The most recent round of GATT negotiations did result in clear movement toward global standardization of patent and copyright policies. Under the new agreement, completed in 1994, a minimum duration of 20 years from the filing date was set for patents. What’s more, members must provide such protection "without discrimination as to the place of invention, the field of technology and whether products are imported or locally produced." Copyrights were not overlooked, either. Copyright protection was specifically extended to software under the agreement, to last for not less than 50 years.

What is perhaps most significant is that the signatories—and there are more than 120 members of GATT, including most of America’s major trade partners, with the notable exceptions of China and Taiwan—promised to provide "national treatment" to foreign patent and copyright applicants.
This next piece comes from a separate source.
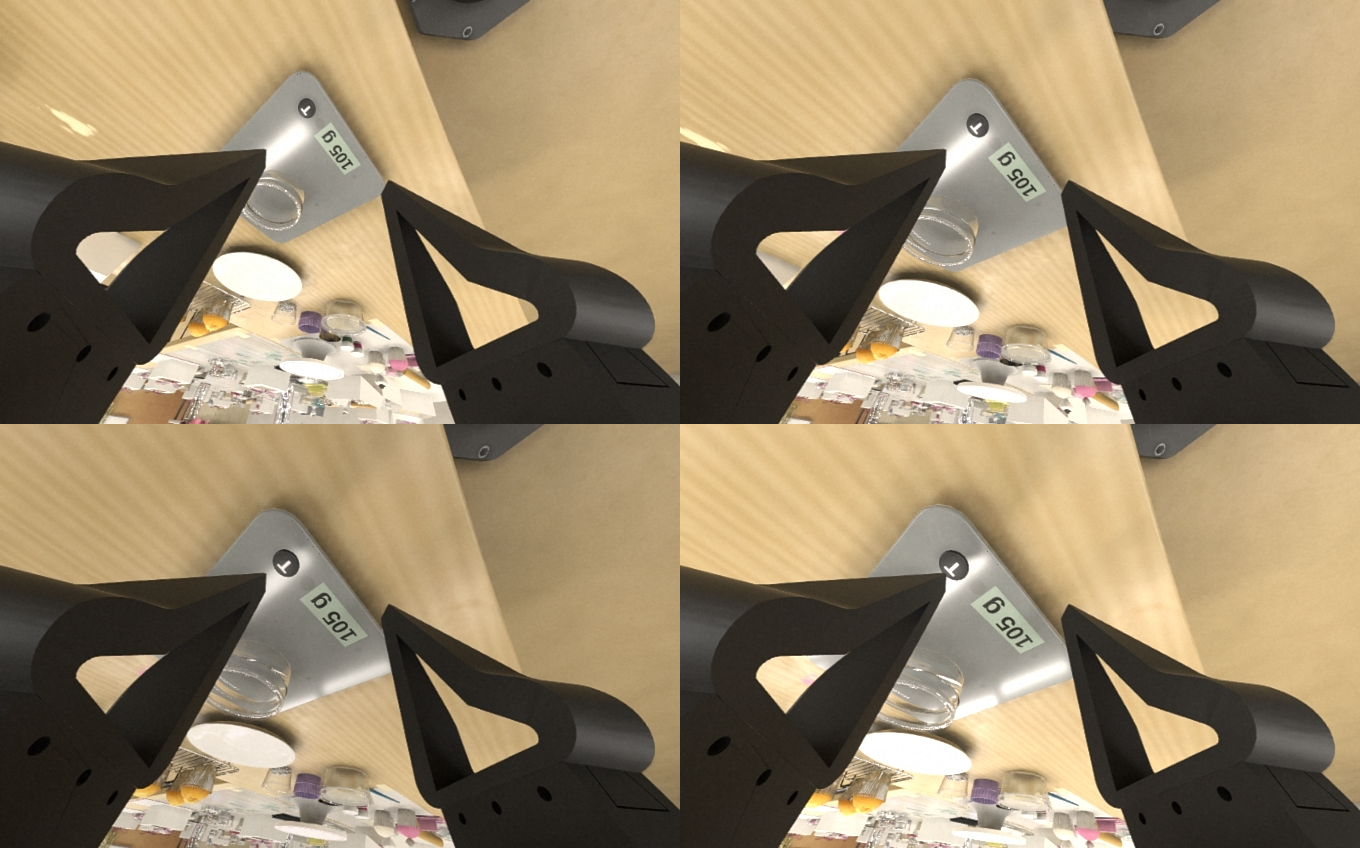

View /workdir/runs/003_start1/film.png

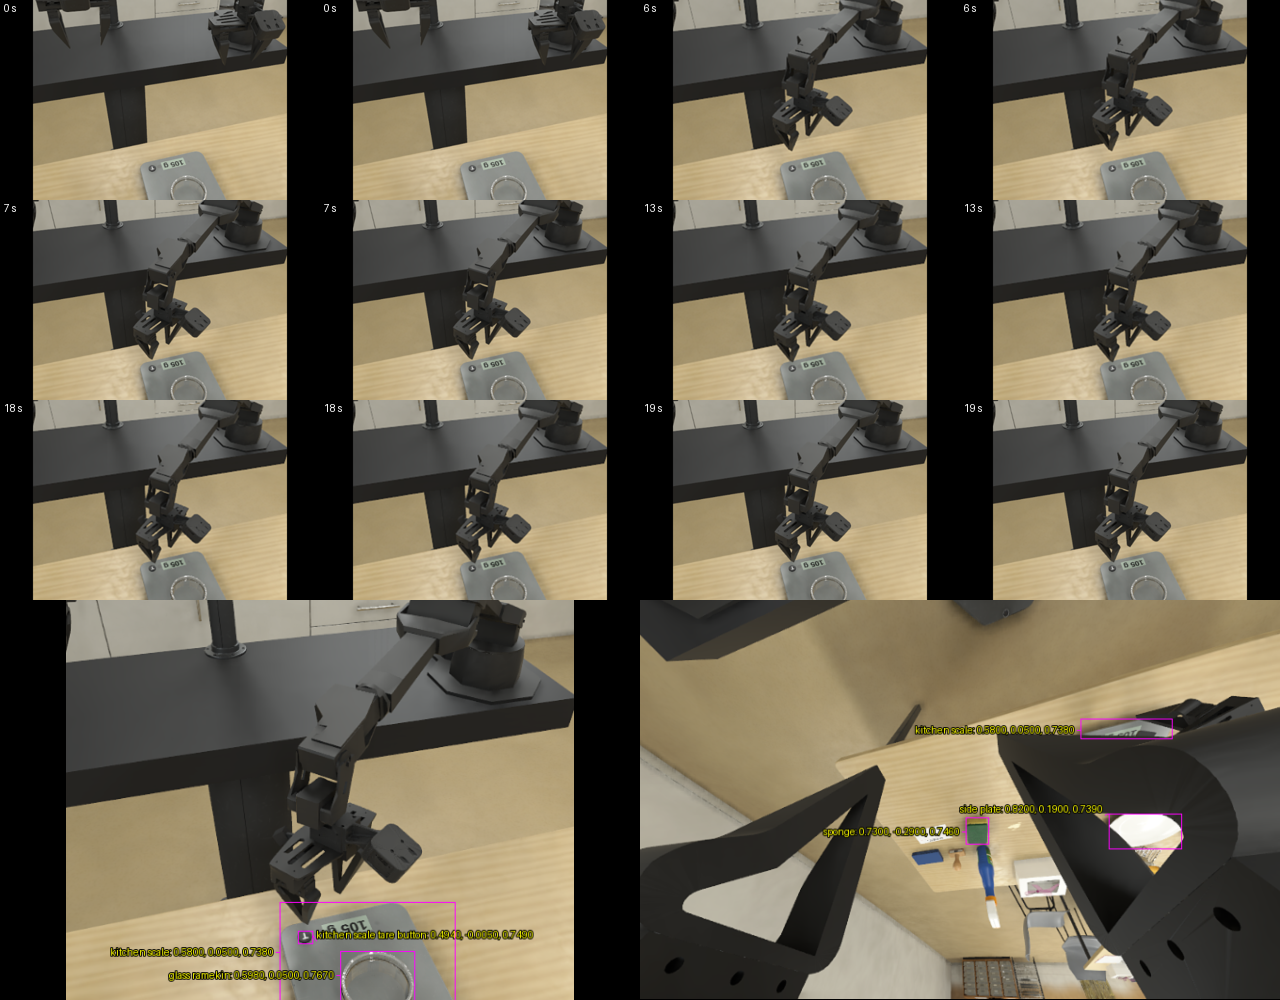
That is, foreign applicants will face the same requirements and be offered the same protections that are applied to local applicants.

Still, there are lots of trap doors in the agreement. For example, it doesn’t eliminate compulsory licensing. And it allows countries that are just beginning to offer patent protection for pharmaceuticals and agricultural chemicals to overlook the existing patents of foreign products.

What’s more, while GATT members were given a period of only one year following activation of the agreement, on January 1, 1995, to implement the provisions, developing countries and those moving from a centrally planned economy to a free-market economy—meaning the former Soviet-bloc countries—are exempt for an additional four years. And the least-developed countries have up to 10 years to comply.

The biggest joker in this deck of international agreements, of course, is enforcement. While the GATT agreement and other international treaties provide mechanisms for resolving disputes, experience indicates that such forums rarely deliver satisfactory results.

As U.S. trade officials noted during the 1995 copyright dispute with China, all the necessary international and Chinese laws were already in place to protect American software. It was only the will to enforce those laws that was lacking. It took the threat of U.S. sanctions to help Beijing find its will. But could a lesser trading partner have won China’s compliance by working through an international forum? Not likely. In short, while recent changes in international law affecting intellectual property are important, for the time being it is realpolitik, chiefly in the form of bilateral trade pressures, that will continue to have the greatest impact.

But while the world’s industrialized countries, led by the United States, continue to step up efforts to counter international thefts of intellectual property, they would do well to consider both the historical context of intellectual property and the longer-term political implications of tighter enforcement measures. Most of the now-industrialized countries, including the United States, achieved that status by building upon the innovations of other countries in an age when "borrowing" an idea—for a better plow design, a textile loom, or a new variety of wheat—didn’t lead to potentially crippling international trade sanctions.

Can the United States reasonably blame a developing country for allowing local companies to produce badly needed drugs at one-tenth the cost of those obtained from a U.S. pharmaceutical company? And can the United States reasonably blame a developing country if it does not want to support the idea of patent protection for seed varieties if it means the country’s farmers will have to pay five times as much to plant their crops?

Ultimately, a system that encourages innovation by securing appropriate rewards for inventors provides the biggest payoff for everyone. But the industrialized countries need to recognize that if they are going to change the rules of the game—and formal intellectual property protections do represent a change in the rules for most countries—they are going to have to help provide alternative routes of economic development.